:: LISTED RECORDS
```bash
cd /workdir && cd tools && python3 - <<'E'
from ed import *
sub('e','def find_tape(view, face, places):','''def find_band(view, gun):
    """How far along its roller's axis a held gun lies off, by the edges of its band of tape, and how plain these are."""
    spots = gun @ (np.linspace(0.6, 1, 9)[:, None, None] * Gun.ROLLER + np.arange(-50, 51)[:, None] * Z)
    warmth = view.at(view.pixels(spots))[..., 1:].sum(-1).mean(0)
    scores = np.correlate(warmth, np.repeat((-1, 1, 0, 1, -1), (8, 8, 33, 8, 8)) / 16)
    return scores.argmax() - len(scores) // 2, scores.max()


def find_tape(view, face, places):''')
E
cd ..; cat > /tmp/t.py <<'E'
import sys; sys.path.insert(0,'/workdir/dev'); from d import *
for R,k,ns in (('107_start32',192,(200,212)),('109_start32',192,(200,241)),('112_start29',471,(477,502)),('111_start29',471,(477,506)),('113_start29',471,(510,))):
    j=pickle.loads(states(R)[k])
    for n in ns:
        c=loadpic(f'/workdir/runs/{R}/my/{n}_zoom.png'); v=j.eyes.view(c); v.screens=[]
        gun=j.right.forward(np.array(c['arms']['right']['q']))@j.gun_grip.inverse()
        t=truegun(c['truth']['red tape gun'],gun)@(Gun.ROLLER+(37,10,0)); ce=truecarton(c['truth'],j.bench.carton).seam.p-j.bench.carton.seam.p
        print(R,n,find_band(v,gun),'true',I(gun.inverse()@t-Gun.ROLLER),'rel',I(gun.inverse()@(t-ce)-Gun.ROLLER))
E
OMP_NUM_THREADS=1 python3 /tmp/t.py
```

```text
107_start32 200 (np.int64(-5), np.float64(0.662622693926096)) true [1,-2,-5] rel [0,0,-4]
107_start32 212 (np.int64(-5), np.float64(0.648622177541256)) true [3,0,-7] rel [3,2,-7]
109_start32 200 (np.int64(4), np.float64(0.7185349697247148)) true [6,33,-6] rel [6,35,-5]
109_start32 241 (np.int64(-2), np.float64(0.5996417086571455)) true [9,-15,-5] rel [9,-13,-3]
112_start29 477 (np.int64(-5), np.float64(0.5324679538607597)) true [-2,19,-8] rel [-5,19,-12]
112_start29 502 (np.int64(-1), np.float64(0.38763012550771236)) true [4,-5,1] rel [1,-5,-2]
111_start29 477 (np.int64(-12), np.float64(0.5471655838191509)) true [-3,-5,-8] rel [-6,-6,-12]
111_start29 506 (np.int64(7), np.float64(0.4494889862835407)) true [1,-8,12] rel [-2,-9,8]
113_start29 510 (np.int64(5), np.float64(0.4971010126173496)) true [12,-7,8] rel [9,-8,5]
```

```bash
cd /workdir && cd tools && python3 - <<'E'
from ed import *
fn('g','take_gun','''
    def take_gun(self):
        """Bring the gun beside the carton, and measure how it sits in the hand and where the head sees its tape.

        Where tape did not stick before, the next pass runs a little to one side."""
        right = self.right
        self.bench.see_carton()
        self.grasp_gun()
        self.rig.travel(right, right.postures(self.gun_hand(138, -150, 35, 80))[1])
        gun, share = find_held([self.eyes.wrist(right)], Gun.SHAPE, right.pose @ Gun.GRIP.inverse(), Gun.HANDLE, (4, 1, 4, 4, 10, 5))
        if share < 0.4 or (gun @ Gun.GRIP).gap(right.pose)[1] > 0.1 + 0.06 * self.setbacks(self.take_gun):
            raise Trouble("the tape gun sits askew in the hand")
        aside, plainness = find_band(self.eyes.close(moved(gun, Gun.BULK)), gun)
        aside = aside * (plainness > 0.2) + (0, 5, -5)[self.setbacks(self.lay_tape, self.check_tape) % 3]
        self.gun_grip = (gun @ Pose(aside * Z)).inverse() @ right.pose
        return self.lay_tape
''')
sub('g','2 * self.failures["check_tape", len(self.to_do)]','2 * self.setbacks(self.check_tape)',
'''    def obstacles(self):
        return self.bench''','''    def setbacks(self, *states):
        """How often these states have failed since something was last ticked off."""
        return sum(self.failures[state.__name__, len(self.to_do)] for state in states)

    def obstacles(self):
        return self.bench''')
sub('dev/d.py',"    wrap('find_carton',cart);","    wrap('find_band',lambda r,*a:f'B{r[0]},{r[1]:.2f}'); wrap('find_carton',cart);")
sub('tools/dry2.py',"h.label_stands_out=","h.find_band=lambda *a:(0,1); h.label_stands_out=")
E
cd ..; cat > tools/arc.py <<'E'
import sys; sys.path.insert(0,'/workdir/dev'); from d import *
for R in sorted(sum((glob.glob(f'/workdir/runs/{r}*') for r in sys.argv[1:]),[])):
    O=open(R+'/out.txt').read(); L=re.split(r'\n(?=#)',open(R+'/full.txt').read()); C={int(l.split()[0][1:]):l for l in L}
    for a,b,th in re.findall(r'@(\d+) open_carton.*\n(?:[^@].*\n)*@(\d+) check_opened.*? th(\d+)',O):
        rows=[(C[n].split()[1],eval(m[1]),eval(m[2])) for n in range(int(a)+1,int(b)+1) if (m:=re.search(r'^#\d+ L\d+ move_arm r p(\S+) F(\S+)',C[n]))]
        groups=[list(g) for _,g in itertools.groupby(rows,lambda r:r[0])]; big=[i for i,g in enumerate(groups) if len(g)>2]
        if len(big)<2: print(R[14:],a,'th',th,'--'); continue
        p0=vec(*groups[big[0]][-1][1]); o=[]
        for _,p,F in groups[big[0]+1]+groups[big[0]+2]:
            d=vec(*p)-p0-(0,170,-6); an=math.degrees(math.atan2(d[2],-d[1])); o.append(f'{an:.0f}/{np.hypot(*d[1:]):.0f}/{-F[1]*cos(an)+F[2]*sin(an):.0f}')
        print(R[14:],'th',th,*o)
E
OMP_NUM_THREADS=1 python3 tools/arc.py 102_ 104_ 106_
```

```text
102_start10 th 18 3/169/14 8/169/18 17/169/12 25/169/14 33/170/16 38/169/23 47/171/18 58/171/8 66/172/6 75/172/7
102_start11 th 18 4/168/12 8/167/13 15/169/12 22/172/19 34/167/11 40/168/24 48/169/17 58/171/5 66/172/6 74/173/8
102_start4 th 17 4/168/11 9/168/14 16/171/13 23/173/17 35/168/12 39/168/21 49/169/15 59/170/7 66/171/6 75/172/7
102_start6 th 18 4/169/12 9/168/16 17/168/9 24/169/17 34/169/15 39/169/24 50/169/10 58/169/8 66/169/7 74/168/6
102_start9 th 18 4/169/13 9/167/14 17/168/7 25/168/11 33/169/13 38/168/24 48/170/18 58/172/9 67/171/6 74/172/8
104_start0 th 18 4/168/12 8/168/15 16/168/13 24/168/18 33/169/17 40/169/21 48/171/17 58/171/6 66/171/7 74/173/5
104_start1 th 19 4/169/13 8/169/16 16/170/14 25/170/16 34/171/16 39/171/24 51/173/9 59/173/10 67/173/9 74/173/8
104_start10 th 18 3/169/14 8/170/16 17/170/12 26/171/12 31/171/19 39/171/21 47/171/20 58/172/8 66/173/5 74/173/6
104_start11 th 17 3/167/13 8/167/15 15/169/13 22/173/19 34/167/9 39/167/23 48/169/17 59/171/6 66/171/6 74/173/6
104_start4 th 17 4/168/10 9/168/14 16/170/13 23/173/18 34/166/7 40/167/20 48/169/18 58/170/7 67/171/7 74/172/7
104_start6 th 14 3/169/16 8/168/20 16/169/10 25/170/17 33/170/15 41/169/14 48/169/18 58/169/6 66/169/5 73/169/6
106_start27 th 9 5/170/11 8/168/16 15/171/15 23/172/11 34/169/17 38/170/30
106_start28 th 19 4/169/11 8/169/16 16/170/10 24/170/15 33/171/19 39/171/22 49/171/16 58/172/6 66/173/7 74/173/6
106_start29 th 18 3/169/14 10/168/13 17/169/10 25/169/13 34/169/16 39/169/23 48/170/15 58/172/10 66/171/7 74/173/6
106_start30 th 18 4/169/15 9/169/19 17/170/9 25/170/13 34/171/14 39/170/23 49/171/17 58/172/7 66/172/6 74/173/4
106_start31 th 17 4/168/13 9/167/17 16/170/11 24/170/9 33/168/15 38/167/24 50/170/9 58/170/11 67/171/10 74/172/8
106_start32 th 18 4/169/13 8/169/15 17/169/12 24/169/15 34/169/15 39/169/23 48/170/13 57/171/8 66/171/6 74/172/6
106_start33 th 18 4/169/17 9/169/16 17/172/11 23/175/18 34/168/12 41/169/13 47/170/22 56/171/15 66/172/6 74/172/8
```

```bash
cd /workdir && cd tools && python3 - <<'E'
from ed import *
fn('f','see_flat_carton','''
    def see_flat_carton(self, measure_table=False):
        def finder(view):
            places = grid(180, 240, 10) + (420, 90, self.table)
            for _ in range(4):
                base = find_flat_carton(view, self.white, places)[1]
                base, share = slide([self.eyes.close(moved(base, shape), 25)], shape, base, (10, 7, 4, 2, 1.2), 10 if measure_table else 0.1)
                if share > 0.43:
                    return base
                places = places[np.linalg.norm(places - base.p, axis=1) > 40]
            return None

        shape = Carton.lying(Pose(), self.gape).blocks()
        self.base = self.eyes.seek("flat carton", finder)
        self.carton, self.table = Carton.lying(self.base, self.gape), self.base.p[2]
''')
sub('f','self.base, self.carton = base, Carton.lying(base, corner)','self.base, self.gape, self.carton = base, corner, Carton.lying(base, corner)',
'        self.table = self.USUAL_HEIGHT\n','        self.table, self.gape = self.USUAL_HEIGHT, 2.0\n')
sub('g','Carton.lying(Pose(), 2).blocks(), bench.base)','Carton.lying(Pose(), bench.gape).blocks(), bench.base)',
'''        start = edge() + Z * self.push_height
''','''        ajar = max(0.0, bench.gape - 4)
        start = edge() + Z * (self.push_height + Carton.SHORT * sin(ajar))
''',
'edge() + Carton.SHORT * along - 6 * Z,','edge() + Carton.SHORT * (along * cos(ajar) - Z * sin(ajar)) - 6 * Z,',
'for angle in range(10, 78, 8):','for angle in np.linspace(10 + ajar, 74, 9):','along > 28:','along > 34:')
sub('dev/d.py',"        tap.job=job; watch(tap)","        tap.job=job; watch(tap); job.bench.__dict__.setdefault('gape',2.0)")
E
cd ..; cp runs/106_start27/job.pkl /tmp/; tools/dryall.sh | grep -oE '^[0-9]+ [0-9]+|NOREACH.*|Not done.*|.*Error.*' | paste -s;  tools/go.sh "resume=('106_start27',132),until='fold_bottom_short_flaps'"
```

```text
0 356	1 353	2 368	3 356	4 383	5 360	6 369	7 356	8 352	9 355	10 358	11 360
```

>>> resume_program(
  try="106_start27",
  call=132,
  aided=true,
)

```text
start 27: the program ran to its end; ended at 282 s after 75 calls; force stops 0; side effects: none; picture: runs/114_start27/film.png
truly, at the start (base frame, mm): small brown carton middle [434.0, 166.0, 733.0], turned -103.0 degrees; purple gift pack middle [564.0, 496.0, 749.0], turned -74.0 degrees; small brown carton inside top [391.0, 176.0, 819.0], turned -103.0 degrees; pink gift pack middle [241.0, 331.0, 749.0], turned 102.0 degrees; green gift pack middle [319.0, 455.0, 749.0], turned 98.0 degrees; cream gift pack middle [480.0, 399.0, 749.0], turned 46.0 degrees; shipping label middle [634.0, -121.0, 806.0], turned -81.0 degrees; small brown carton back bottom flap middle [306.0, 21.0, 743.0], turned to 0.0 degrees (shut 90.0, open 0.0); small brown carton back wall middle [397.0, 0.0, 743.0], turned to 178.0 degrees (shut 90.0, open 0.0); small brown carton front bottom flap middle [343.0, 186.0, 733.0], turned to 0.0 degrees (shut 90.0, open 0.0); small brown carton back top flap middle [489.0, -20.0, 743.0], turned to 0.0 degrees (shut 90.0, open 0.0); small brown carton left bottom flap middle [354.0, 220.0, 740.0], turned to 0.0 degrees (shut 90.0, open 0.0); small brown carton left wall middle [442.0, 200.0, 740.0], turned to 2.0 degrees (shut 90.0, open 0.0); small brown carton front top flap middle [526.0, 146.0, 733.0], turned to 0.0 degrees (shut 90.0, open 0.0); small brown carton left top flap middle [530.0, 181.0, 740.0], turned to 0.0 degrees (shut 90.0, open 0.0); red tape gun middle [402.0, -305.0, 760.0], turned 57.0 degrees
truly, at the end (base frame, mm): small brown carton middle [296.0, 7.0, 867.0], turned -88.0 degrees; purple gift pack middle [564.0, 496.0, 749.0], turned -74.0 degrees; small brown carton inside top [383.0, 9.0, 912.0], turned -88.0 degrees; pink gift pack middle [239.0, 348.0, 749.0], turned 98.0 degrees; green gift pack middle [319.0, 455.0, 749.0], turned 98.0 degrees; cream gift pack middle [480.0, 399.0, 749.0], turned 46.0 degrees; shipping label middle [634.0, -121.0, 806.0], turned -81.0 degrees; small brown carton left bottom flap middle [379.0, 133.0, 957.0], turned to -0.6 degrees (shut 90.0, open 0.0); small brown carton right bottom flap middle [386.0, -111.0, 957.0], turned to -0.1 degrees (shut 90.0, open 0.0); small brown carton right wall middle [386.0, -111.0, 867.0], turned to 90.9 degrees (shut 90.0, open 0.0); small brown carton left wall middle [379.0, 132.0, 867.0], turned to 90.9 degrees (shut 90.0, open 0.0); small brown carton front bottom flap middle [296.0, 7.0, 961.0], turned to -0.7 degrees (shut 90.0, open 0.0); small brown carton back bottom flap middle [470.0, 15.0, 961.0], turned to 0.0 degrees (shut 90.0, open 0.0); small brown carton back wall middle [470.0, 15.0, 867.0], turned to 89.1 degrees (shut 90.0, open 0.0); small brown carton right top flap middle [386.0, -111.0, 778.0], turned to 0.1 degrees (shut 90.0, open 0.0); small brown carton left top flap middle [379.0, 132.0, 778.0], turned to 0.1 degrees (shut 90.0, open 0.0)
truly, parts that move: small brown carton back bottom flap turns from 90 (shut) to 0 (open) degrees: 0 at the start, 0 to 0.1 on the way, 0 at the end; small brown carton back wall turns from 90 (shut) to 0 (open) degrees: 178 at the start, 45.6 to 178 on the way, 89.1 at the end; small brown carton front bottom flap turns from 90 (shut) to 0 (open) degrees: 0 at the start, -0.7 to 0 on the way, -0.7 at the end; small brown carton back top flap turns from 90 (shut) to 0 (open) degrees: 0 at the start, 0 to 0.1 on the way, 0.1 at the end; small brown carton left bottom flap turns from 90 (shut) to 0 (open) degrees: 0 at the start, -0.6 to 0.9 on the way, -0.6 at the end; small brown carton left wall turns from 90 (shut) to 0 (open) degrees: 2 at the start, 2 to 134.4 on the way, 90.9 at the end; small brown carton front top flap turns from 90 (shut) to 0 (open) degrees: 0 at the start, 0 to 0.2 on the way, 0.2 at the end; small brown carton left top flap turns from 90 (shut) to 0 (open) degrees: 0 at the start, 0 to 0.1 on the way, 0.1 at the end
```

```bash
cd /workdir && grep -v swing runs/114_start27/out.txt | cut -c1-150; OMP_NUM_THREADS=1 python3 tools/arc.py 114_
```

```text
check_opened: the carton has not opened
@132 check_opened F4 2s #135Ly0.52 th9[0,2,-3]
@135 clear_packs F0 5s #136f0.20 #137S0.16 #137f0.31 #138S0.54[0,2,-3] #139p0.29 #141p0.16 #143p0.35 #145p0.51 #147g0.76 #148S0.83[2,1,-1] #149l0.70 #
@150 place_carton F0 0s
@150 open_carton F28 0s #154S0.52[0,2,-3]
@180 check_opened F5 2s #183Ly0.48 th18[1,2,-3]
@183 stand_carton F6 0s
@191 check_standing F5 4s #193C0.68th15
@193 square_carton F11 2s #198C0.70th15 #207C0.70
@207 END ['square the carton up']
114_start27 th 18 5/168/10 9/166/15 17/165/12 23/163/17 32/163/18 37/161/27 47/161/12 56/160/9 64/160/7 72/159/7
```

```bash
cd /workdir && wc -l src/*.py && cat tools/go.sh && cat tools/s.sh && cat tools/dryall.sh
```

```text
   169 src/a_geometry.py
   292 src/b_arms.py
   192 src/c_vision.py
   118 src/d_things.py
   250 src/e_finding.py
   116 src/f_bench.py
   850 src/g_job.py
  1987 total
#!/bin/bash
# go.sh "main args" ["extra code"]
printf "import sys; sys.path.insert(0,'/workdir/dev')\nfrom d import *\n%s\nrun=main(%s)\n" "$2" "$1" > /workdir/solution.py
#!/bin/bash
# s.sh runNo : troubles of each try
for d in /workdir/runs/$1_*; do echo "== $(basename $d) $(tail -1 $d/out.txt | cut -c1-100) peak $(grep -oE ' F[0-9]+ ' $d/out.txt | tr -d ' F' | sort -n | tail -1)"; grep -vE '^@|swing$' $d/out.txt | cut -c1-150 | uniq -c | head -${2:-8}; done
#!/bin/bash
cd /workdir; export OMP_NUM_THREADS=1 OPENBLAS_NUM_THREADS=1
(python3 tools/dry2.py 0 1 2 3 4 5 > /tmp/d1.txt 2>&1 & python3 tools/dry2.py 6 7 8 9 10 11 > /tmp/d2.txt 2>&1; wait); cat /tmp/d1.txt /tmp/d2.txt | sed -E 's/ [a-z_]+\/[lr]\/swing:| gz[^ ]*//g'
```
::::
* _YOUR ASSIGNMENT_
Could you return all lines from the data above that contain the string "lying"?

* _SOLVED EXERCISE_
        shape = Carton.lying(Pose(), self.gape).blocks()
        self.carton, self.table = Carton.lying(self.base, self.gape), self.base.p[2]
sub('f','self.base, self.carton = base, Carton.lying(base, corner)','self.base, self.gape, self.carton = base, corner, Carton.lying(base, corner)',
sub('g','Carton.lying(Pose(), 2).blocks(), bench.base)','Carton.lying(Pose(), bench.gape).blocks(), bench.base)',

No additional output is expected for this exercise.